Kodi Community Forum

Full Version: File Mode Flattening in git HEAD
You're currently viewing a stripped down version of our content. View the full version with proper formatting.
A new feature in git HEAD flattens videos in a directory if "use folder names" is enabled and any of the videos are in the database already. This breaks fairly regular functionality.

Rip a few titles off of a BluRay or DVD into a correctly named directory and you have a predicament. Your goal was to rip maybe two versions of the movie, maybe a few titles that might be trailers. But with the flattening, you can no longer look at individual files in file mode once the database picks them up.

Do others agree that file mode should be kept as file mode instead of making it into library-light mode?
The trailer thing I grant you is something that might affect a few folk, assuming you rip a subset of the dvd or bluray yet decide to keep it without a menu structure. The same thing would happen if you had stacking enabled, right?

The correct way to deal with that is ensuring that those items are detected and are available in the library anyway.
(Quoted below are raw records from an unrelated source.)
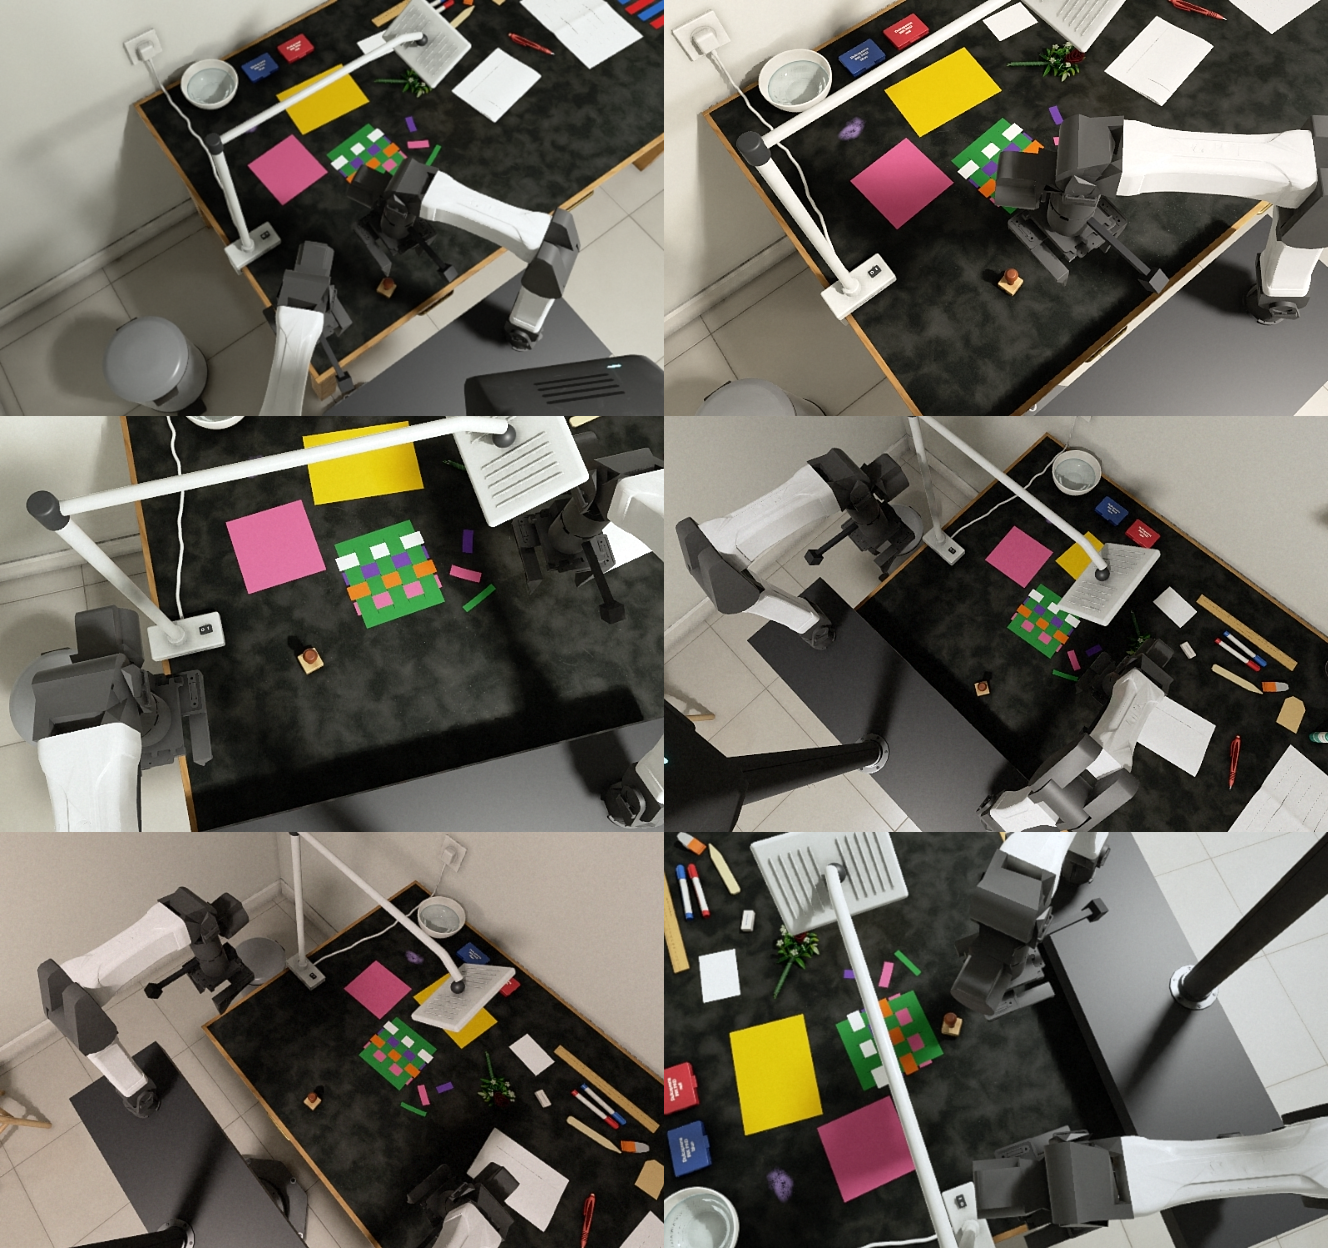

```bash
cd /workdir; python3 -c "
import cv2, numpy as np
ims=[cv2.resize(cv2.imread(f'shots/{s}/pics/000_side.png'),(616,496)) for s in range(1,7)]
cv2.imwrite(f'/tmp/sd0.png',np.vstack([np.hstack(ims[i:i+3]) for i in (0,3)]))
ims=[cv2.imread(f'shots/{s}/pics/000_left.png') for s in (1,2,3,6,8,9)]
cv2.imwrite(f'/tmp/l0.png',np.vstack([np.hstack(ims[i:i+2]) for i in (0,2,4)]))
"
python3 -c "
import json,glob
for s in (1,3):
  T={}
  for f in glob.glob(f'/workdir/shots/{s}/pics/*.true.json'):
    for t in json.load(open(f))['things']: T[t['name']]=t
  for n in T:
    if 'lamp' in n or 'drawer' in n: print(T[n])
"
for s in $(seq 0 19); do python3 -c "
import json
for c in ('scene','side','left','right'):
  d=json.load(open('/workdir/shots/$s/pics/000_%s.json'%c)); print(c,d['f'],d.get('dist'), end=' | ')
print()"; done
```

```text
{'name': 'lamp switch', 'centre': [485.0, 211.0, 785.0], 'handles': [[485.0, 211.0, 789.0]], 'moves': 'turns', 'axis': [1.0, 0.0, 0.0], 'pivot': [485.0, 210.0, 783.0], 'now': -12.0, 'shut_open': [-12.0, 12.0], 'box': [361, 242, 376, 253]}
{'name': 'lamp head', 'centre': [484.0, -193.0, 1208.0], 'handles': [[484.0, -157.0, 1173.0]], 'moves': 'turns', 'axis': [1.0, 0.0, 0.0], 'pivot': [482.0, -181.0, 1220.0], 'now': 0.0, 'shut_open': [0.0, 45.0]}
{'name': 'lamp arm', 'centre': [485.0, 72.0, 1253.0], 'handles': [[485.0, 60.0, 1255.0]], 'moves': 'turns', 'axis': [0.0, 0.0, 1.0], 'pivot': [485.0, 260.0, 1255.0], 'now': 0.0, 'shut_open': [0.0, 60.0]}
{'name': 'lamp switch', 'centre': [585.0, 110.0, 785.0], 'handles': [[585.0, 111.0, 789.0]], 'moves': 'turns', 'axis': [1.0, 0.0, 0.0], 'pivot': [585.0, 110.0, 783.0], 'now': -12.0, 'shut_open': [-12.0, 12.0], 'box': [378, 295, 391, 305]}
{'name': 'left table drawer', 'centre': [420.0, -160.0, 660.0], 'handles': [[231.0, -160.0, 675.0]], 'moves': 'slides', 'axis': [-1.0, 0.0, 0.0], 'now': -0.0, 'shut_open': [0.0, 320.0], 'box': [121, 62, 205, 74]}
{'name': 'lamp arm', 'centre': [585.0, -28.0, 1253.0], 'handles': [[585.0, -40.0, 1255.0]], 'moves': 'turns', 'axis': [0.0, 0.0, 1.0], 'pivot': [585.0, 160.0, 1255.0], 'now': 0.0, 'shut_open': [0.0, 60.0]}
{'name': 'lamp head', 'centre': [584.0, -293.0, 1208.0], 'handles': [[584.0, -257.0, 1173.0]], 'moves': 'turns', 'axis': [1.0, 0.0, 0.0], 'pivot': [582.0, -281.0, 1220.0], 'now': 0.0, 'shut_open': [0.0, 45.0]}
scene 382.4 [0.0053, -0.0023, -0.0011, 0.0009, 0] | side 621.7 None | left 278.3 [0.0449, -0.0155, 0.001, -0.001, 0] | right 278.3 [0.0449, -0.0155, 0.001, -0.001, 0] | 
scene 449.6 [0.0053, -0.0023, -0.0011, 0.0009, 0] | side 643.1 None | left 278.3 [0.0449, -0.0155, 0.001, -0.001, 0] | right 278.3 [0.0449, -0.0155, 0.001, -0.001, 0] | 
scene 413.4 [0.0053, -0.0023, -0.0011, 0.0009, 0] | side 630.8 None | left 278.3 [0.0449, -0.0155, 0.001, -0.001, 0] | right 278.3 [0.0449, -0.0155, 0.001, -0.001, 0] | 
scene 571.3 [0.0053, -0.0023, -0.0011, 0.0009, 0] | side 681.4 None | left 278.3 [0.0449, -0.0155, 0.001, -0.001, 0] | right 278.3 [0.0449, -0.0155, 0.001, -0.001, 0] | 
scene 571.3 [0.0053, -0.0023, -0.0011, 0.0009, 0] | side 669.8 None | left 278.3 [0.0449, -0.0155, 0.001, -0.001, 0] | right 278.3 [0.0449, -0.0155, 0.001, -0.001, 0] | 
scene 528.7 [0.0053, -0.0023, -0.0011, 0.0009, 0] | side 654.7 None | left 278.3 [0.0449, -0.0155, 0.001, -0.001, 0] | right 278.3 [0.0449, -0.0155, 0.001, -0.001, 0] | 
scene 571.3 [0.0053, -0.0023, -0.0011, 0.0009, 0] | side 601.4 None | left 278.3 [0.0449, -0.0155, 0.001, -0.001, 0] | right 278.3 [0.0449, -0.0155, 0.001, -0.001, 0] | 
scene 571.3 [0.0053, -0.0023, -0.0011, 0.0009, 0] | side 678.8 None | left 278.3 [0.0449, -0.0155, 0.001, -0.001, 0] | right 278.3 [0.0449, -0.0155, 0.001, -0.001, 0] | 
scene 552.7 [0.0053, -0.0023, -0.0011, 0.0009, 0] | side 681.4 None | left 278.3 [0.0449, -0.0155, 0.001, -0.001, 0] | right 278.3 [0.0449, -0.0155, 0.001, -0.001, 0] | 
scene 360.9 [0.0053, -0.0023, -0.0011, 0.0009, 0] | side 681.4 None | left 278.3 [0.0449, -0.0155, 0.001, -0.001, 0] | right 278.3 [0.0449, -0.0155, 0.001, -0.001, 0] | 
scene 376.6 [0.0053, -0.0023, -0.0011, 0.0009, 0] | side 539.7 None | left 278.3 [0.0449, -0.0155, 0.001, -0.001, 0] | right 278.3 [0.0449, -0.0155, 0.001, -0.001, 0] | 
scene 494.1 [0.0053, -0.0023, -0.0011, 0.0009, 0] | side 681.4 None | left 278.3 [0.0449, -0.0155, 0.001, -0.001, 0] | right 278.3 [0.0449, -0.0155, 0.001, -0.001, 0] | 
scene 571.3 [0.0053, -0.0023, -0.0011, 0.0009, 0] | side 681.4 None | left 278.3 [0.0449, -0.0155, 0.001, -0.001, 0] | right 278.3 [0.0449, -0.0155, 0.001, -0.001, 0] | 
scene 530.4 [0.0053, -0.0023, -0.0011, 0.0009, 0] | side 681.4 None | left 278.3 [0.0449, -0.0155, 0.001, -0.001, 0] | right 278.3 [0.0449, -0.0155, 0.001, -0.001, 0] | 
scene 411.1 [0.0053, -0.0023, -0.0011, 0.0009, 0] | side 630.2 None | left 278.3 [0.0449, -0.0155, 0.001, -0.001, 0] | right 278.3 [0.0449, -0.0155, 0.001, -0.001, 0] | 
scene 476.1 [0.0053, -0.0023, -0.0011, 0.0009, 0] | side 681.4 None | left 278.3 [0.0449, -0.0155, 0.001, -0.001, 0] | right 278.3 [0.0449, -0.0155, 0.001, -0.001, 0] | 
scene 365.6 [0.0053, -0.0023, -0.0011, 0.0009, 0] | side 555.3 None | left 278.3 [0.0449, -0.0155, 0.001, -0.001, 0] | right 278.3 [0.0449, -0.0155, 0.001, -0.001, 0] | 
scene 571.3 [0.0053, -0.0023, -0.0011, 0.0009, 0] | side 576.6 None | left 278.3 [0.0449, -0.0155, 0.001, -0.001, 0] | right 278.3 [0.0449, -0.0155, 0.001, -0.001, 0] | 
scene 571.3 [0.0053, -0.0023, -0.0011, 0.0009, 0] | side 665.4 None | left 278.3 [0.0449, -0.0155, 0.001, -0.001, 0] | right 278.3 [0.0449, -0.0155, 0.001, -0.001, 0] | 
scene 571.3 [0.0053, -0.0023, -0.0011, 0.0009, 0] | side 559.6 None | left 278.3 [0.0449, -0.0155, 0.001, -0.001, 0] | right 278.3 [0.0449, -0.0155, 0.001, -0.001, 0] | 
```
Ofcourse, for the vast majority of users, this is never going to be an issue.
I will have to rip them completely outside the content structure and check them there. The only reason I care about ripping the trailer at all is to use it under XBMC's trailer support.

In all likelihood, it will mean that I won't rip anything but the main title anymore because it will be annoying to use.

I would prefer that the file view give users the ability to view each file separately. If that is not the prevailing opinion, I will adjust my usage accordingly.
Right, so the trailer isn't picked up and available from the info dialog? If so, then that case should be all good.

Additional extras should be picked up as well, but obviously we don't support that as yet. Assuming we did, would that handle your use case for the most part?

Either way, we will likely have a switch available to turn off the resolving of info (it'll be on by default though), but obviously if there's cases we can detect automatically, then that's a good thing.

(Another potential bad case is where information is incorrectly assigned - in this case there's no obvious way from just looking at the listing to know this, other than you have no idea where the movie came from) One possible solution to this is keeping a (cleaned up) version of the foldername as the main label.